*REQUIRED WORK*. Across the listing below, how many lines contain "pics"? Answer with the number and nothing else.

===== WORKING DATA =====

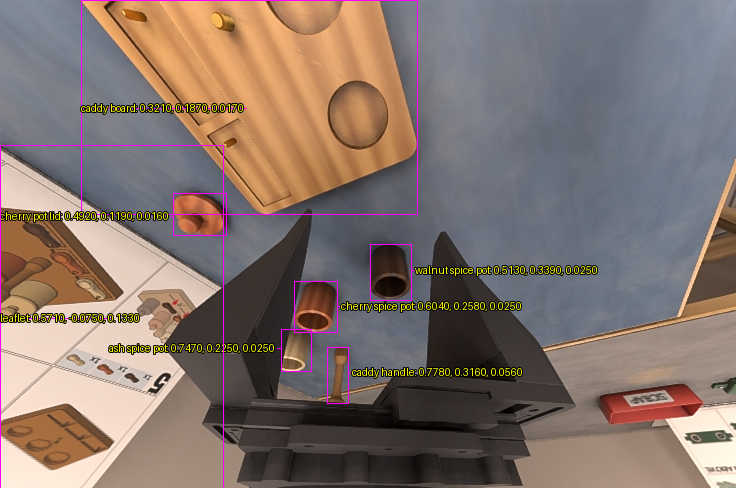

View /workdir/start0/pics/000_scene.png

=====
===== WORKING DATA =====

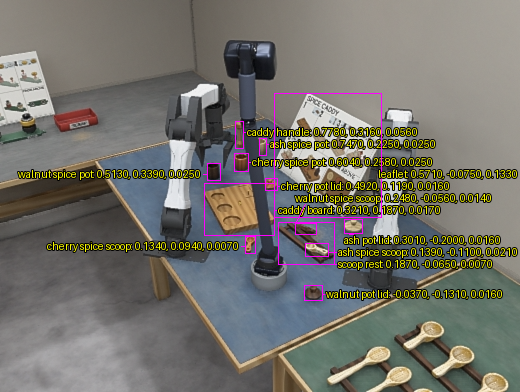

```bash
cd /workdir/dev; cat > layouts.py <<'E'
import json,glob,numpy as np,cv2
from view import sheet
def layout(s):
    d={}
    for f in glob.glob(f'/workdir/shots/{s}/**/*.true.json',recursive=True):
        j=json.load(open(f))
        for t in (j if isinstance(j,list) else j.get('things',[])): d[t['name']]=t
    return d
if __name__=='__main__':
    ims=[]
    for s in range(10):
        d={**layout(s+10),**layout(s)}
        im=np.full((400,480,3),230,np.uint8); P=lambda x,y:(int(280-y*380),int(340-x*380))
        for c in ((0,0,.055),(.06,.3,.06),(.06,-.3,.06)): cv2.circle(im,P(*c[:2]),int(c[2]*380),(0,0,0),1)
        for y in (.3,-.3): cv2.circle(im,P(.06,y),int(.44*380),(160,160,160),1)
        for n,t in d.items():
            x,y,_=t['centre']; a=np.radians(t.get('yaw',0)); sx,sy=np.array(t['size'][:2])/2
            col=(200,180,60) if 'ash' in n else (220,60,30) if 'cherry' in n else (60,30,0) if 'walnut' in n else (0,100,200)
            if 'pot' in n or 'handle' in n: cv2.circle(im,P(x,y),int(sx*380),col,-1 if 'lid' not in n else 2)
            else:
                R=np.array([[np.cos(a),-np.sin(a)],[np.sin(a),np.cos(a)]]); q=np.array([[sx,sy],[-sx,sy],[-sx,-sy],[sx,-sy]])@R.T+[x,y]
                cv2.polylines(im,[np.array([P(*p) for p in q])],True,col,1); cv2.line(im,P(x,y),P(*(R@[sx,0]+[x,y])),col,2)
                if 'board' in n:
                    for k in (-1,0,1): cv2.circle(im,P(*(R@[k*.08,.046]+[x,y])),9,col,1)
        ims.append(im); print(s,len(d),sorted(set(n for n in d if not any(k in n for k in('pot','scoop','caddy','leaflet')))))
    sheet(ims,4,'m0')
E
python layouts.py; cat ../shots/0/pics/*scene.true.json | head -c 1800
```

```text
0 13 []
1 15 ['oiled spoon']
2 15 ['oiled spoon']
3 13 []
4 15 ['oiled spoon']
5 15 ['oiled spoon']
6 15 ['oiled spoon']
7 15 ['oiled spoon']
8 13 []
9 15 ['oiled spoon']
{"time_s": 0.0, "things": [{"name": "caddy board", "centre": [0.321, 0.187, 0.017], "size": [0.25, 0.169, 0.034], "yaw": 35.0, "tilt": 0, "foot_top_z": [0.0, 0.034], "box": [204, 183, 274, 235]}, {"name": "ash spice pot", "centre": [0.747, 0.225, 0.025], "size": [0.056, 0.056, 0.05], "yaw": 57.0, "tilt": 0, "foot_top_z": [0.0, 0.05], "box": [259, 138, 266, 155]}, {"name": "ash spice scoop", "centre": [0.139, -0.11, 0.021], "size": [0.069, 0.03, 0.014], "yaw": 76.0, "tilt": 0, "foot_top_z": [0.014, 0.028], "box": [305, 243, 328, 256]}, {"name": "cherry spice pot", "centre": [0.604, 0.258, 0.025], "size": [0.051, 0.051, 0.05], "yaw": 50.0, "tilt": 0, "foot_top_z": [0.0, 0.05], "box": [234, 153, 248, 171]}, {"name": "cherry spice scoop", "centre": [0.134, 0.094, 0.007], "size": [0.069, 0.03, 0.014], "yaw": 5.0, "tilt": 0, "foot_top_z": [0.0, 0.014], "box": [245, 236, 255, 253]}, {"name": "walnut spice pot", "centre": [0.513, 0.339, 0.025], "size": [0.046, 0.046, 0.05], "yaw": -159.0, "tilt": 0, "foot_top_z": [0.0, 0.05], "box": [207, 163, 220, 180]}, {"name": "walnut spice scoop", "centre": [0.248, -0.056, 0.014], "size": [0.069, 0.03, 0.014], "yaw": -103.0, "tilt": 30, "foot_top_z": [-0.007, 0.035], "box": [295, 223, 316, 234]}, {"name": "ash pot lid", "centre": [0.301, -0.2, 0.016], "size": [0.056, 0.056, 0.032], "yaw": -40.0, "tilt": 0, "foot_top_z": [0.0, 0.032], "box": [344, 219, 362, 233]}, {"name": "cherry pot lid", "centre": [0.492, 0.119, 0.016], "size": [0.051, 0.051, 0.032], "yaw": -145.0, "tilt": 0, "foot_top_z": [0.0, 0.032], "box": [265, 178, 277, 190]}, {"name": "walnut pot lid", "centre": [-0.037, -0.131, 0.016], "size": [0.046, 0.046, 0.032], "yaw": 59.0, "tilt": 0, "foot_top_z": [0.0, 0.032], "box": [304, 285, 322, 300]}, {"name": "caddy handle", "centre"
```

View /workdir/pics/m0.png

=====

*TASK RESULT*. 3